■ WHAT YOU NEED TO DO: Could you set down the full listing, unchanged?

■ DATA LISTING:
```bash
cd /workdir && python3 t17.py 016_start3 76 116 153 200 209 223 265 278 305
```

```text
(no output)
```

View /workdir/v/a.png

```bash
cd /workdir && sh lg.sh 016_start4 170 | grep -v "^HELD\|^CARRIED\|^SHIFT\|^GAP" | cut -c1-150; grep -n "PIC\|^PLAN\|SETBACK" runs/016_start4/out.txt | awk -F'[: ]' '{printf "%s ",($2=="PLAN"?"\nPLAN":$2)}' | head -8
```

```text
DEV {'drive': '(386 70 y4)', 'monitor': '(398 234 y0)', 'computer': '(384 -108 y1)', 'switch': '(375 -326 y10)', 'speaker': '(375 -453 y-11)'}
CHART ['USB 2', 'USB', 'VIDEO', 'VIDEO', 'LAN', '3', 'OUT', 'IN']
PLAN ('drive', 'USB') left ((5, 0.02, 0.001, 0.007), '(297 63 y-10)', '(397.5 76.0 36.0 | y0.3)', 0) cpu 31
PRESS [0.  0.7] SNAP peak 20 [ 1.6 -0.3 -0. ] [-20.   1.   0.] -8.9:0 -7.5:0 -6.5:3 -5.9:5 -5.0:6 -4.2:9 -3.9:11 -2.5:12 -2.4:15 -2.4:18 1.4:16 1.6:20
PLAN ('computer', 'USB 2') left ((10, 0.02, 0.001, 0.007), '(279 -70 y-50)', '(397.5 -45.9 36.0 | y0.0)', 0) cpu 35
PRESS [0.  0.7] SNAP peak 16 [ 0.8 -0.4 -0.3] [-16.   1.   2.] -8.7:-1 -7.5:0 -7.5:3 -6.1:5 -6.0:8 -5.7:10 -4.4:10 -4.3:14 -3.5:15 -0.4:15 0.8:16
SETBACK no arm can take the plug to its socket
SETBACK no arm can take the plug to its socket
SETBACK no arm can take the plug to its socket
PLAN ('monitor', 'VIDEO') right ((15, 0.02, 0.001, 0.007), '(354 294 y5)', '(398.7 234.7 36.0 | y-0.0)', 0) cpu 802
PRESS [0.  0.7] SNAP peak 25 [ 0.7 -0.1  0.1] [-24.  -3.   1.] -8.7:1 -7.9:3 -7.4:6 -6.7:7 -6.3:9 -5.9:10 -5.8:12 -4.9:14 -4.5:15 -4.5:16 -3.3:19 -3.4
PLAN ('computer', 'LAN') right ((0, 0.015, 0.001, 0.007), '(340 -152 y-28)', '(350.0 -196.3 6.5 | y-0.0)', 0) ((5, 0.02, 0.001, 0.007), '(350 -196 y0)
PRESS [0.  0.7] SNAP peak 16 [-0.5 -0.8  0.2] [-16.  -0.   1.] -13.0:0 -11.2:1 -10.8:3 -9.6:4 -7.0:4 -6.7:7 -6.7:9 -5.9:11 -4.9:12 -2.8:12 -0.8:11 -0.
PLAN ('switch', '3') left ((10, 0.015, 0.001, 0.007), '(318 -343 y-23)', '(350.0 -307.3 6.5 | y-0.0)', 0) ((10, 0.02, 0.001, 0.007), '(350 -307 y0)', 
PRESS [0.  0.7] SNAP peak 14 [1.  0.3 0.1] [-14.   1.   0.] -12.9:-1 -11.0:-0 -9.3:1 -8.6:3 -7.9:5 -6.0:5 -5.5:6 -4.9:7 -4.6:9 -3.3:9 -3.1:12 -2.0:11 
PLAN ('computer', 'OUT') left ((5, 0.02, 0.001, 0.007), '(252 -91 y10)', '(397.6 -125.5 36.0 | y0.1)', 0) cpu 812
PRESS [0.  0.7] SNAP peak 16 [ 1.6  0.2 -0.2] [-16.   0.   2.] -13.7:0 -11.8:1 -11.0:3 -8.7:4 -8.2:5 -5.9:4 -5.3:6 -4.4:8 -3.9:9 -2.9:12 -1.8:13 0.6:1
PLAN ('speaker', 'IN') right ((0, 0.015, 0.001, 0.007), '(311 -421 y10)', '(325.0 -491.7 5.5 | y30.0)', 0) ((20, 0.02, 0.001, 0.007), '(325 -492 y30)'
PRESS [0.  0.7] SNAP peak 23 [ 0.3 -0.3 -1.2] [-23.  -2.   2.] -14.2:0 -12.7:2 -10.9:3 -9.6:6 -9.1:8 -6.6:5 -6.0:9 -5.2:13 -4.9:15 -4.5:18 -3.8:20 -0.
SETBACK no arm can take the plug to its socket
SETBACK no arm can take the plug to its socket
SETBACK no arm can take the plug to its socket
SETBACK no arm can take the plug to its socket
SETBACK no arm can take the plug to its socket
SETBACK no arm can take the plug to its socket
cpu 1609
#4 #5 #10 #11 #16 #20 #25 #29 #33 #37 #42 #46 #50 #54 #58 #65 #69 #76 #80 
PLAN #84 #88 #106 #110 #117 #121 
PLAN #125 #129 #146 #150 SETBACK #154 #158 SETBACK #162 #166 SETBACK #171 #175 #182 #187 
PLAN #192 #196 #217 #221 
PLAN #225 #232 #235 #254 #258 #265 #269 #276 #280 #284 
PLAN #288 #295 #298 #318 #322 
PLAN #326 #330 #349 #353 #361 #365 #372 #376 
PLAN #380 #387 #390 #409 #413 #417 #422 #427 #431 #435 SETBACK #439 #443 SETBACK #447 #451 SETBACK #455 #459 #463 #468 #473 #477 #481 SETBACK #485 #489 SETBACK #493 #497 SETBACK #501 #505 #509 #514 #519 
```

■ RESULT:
```bash
cd /workdir && python3 t17.py 016_start3 76 116 153 200 209 223 265 278 305
```

```text
(no output)
```

View /workdir/v/a.png

```bash
cd /workdir && sh lg.sh 016_start4 170 | grep -v "^HELD\|^CARRIED\|^SHIFT\|^GAP" | cut -c1-150; grep -n "PIC\|^PLAN\|SETBACK" runs/016_start4/out.txt | awk -F'[: ]' '{printf "%s ",($2=="PLAN"?"\nPLAN":$2)}' | head -8
```

```text
DEV {'drive': '(386 70 y4)', 'monitor': '(398 234 y0)', 'computer': '(384 -108 y1)', 'switch': '(375 -326 y10)', 'speaker': '(375 -453 y-11)'}
CHART ['USB 2', 'USB', 'VIDEO', 'VIDEO', 'LAN', '3', 'OUT', 'IN']
PLAN ('drive', 'USB') left ((5, 0.02, 0.001, 0.007), '(297 63 y-10)', '(397.5 76.0 36.0 | y0.3)', 0) cpu 31
PRESS [0.  0.7] SNAP peak 20 [ 1.6 -0.3 -0. ] [-20.   1.   0.] -8.9:0 -7.5:0 -6.5:3 -5.9:5 -5.0:6 -4.2:9 -3.9:11 -2.5:12 -2.4:15 -2.4:18 1.4:16 1.6:20
PLAN ('computer', 'USB 2') left ((10, 0.02, 0.001, 0.007), '(279 -70 y-50)', '(397.5 -45.9 36.0 | y0.0)', 0) cpu 35
PRESS [0.  0.7] SNAP peak 16 [ 0.8 -0.4 -0.3] [-16.   1.   2.] -8.7:-1 -7.5:0 -7.5:3 -6.1:5 -6.0:8 -5.7:10 -4.4:10 -4.3:14 -3.5:15 -0.4:15 0.8:16
SETBACK no arm can take the plug to its socket
SETBACK no arm can take the plug to its socket
SETBACK no arm can take the plug to its socket
PLAN ('monitor', 'VIDEO') right ((15, 0.02, 0.001, 0.007), '(354 294 y5)', '(398.7 234.7 36.0 | y-0.0)', 0) cpu 802
PRESS [0.  0.7] SNAP peak 25 [ 0.7 -0.1  0.1] [-24.  -3.   1.] -8.7:1 -7.9:3 -7.4:6 -6.7:7 -6.3:9 -5.9:10 -5.8:12 -4.9:14 -4.5:15 -4.5:16 -3.3:19 -3.4
PLAN ('computer', 'LAN') right ((0, 0.015, 0.001, 0.007), '(340 -152 y-28)', '(350.0 -196.3 6.5 | y-0.0)', 0) ((5, 0.02, 0.001, 0.007), '(350 -196 y0)
PRESS [0.  0.7] SNAP peak 16 [-0.5 -0.8  0.2] [-16.  -0.   1.] -13.0:0 -11.2:1 -10.8:3 -9.6:4 -7.0:4 -6.7:7 -6.7:9 -5.9:11 -4.9:12 -2.8:12 -0.8:11 -0.
PLAN ('switch', '3') left ((10, 0.015, 0.001, 0.007), '(318 -343 y-23)', '(350.0 -307.3 6.5 | y-0.0)', 0) ((10, 0.02, 0.001, 0.007), '(350 -307 y0)', 
PRESS [0.  0.7] SNAP peak 14 [1.  0.3 0.1] [-14.   1.   0.] -12.9:-1 -11.0:-0 -9.3:1 -8.6:3 -7.9:5 -6.0:5 -5.5:6 -4.9:7 -4.6:9 -3.3:9 -3.1:12 -2.0:11 
PLAN ('computer', 'OUT') left ((5, 0.02, 0.001, 0.007), '(252 -91 y10)', '(397.6 -125.5 36.0 | y0.1)', 0) cpu 812
PRESS [0.  0.7] SNAP peak 16 [ 1.6  0.2 -0.2] [-16.   0.   2.] -13.7:0 -11.8:1 -11.0:3 -8.7:4 -8.2:5 -5.9:4 -5.3:6 -4.4:8 -3.9:9 -2.9:12 -1.8:13 0.6:1
PLAN ('speaker', 'IN') right ((0, 0.015, 0.001, 0.007), '(311 -421 y10)', '(325.0 -491.7 5.5 | y30.0)', 0) ((20, 0.02, 0.001, 0.007), '(325 -492 y30)'
PRESS [0.  0.7] SNAP peak 23 [ 0.3 -0.3 -1.2] [-23.  -2.   2.] -14.2:0 -12.7:2 -10.9:3 -9.6:6 -9.1:8 -6.6:5 -6.0:9 -5.2:13 -4.9:15 -4.5:18 -3.8:20 -0.
SETBACK no arm can take the plug to its socket
SETBACK no arm can take the plug to its socket
SETBACK no arm can take the plug to its socket
SETBACK no arm can take the plug to its socket
SETBACK no arm can take the plug to its socket
SETBACK no arm can take the plug to its socket
cpu 1609
#4 #5 #10 #11 #16 #20 #25 #29 #33 #37 #42 #46 #50 #54 #58 #65 #69 #76 #80 
PLAN #84 #88 #106 #110 #117 #121 
PLAN #125 #129 #146 #150 SETBACK #154 #158 SETBACK #162 #166 SETBACK #171 #175 #182 #187 
PLAN #192 #196 #217 #221 
PLAN #225 #232 #235 #254 #258 #265 #269 #276 #280 #284 
PLAN #288 #295 #298 #318 #322 
PLAN #326 #330 #349 #353 #361 #365 #372 #376 
PLAN #380 #387 #390 #409 #413 #417 #422 #427 #431 #435 SETBACK #439 #443 SETBACK #447 #451 SETBACK #455 #459 #463 #468 #473 #477 #481 SETBACK #485 #489 SETBACK #493 #497 SETBACK #501 #505 #509 #514 #519 
```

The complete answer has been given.